China is a country with a large population. So it needs a lot of legal narcotic drugs and psychotropic substances. While endeavoring to protect people's health and meet the needs of medical treatment the government practices strict control of 118 narcotic drugs and 119 psychotropic substances, and their production, trading, use and import and export are restricted to prevent illegal circulation. The health and pharmaceuticals control and management departments, as well as the agricultural, industrial and commercial administration, foreign trade, customs, public security, railway, civil aviation and other transport departments in different areas carry out security checks every year on the production, trading, transportation, and import and export of narcotic drugs and psychotropic substances. The illegal production, trafficking and supply or abuse of such drugs and substances are promptly investigated and punished. A large number of criminal cases of stealing, illegal buying and selling or addiction of pethidine and other narcotic drugs have been investigated and severely dealt with in Heilongjiang, Shanxi and Shaanxi provinces and the Inner Mongolia Autonomous Region in the northern part of China.

The Chinese government prohibits the cultivation of mother drug plants. It has always taken this as a focal point of its drug control work and paid constant attention to it as a way to nip troubles in the bud.

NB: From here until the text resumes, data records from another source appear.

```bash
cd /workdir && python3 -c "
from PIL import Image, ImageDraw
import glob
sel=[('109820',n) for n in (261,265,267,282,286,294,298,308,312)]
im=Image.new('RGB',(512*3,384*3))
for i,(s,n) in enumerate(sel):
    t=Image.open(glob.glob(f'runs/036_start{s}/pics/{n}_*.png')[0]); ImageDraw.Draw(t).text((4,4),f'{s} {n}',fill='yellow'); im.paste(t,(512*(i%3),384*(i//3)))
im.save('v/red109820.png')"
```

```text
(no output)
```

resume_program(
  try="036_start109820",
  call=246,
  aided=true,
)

Every year, the NNCC instructs governments at all levels to promote the activities to eradicate drug cultivation and to carry out a responsibility system along that line. Anti-drug publicity and education is conducted among the people and efforts are made to investigate illegal drug planting and to see that drug growers are punished and the plants are uprooted wherever they are found. The local governments in key mountainous and forested areas organize special teams every year to investigate and check the illegal planting of mother drug plants. Since 1992, the NNCC and forestry departments have organized aerial surveillance of suspected planting in the primeval forests in the Greater Hinggan Mountains in northeast China and in the Lianhua Mountains in northwest China, with modern scientific and technological methods. As a result of all this, China has virtually eradicated the illegal cultivation of mother drug plants.